Start the quarter off strong by setting clear and realistic expectations with your team so everyone’s on the same page. While you’re at it, set a regular meeting cadence with your team so everyone knows from the start when they must have specific deliverables due. Treat these check-ins like you are their accountability partner. Celebrate your team when they are right on track and work out roadblocks when they aren’t meeting the set expectations.

Think about it this way, you wouldn’t want your accountability partner to scold you for not meeting your goals, would you? You’d get defensive and defeated. But, if they worked with you to set a plan to get on track and work with you to overcome barriers, you’d feel motivated, empowered, and ready to conquer the world… but let’s just start by conquering your goal. World domination can be your Q2 goal.

2. Celebrate Failures

We know this sounds crazy but stay with us here. What are you capable of if you weren’t afraid to fail? Run an Ultramarathon? Conquer the world? We all want our team to develop, but we can’t develop without failure. When we stretch beyond our comfort zone, try an innovative process, or just try something new, we are going to fail. You’ve done it, we’ve sure done it, and so will your team. But, often we are our own worst critic, talking ourselves out of something because we are afraid to fail and we, as humans, naturally want to do the things that are safe and comfortable to avoid those negative feelings of guilt when we have to share our failures with others. But, what if sharing your failures were matched by cheers and applause? You wouldn’t be so worried about failing.

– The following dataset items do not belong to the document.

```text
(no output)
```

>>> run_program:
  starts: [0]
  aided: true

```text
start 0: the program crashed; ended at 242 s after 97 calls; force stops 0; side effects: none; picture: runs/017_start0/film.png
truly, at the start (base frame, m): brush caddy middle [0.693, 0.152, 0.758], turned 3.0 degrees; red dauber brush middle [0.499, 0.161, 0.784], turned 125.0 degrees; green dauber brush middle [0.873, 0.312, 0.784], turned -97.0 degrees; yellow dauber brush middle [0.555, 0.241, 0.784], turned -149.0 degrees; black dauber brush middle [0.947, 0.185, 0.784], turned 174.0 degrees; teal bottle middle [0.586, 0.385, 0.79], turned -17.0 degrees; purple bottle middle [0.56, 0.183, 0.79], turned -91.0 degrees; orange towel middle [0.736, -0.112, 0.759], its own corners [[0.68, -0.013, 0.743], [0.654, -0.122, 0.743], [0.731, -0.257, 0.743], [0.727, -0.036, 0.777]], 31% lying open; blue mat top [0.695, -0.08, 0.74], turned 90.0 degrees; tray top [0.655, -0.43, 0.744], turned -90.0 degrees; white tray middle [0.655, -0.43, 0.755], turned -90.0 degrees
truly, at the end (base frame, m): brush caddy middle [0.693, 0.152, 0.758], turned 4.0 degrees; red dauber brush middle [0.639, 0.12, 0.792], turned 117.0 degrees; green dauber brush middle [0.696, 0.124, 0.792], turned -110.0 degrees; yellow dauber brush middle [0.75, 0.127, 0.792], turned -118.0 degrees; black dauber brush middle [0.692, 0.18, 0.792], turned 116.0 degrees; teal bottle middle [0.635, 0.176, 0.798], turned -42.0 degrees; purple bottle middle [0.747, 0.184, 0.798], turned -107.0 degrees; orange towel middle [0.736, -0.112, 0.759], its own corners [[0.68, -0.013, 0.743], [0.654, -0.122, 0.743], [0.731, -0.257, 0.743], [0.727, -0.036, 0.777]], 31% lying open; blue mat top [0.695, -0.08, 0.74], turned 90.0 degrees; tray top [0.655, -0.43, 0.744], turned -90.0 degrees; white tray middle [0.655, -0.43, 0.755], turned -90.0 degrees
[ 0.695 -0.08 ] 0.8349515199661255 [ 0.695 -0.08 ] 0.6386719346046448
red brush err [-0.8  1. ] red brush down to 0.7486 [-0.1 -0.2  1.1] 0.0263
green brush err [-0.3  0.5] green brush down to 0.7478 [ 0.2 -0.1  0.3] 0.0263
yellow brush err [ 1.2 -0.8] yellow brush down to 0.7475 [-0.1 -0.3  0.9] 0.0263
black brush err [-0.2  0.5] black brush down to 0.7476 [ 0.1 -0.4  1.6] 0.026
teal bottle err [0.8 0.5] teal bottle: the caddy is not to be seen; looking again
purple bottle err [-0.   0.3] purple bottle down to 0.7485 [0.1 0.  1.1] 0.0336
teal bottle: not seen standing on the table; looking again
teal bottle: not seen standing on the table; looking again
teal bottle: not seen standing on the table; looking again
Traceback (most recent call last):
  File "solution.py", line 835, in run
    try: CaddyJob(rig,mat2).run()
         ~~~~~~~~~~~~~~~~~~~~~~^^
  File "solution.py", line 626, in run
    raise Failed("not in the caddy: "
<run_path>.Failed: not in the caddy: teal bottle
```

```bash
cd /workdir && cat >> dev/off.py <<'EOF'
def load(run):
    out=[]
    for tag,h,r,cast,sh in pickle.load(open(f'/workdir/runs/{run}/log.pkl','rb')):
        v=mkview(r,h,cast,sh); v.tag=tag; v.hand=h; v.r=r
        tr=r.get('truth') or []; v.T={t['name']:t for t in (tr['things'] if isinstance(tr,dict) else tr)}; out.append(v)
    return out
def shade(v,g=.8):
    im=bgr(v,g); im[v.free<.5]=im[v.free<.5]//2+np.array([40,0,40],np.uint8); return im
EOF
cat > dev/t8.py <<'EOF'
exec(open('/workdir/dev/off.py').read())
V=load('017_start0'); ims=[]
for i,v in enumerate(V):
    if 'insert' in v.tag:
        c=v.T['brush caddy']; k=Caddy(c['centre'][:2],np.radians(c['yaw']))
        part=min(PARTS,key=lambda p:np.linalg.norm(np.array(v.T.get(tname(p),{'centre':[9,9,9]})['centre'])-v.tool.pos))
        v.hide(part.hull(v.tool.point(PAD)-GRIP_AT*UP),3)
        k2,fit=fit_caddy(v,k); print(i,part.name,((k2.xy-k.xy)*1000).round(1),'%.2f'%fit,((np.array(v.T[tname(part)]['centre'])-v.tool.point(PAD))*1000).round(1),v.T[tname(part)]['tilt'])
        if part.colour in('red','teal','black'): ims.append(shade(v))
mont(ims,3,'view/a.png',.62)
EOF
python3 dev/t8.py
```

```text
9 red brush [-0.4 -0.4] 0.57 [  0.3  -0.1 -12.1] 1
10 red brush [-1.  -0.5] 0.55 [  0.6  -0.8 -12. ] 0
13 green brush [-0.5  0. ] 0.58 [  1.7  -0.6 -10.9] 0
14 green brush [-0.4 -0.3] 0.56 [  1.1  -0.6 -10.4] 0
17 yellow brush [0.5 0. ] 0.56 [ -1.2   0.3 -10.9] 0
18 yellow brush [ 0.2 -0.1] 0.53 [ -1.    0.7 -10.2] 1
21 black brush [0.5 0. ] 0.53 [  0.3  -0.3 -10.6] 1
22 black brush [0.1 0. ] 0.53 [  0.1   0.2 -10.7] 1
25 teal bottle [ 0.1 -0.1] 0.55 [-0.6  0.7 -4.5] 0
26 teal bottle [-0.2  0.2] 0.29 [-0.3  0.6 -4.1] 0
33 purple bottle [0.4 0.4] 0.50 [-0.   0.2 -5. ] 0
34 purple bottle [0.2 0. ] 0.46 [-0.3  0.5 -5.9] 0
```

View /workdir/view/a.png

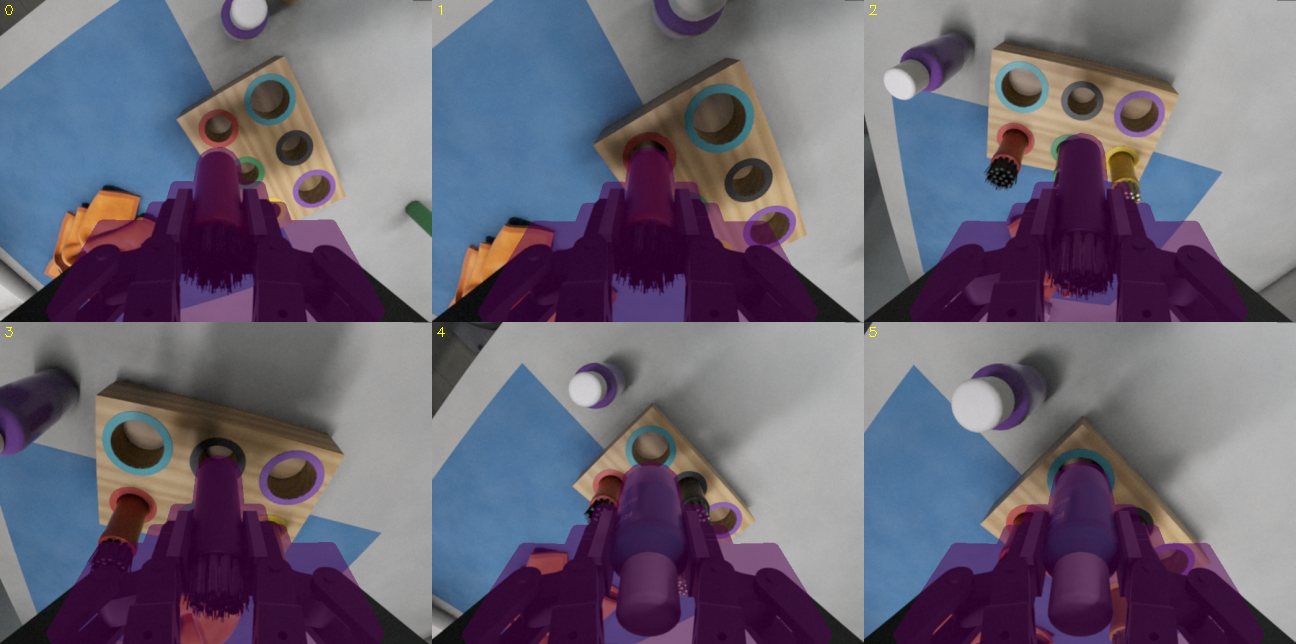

Normalizing failures by sharing them with your team not only builds team comradery by coming up with solutions together, but it breeds accountability too. People don’t want to take ownership of goals when they aren’t achieved, but they are quick to own positive results. Why? Because they don’t want to answer for their failures. They don’t want the guilt. When failure arises, approach your team with praise for trying their best and work with them to understand the learnings from their failures. Continue to build on this culture over time and your team will be more willing to take accountability for goals – and may even go above and beyond, knowing that they don’t have to be afraid to fail.

3. Delegate Outcomes, Not Activities

Do you tell your hairdresser how to cut your hair? Do you tell the chef at a restaurant how to prepare your meal? No, you simply tell them the results you want and leave the process of how to do it to them, or as Orna W. Drawas wrote in her book “Perform Like a Rock Star and Still Have Time for Lunch,” “delegate the results, the process is none of your business.” When it comes to assigning quarterly priorities to your team, assign the results you want, not how to get there. By doing this, you are not only freeing up more of your time to work on other things, but you’re also allowing the employee to take ownership of the process and in turn, ownership of the results.

One word of caution with doing this though. You cannot get too laissez-faire in your management style. As we discussed above, give clear and realistic expectations AND provide specific and relevant information necessary to complete the goal. If you want your team to succeed, you must set them up for success!

By now, you should feel ready to tackle that ultramarathon, right? You have all the tools you need to get there! Even if you’re not ready for that, we hope you at least feel ready to make relentless forward progress in your business. How you use these tips and tricks to build accountability for yourself and your team, that’s none of our business. We just expect to see you and your team crushing goals, because the activities you take to master accountability don’t matter, as long as the outcome is success.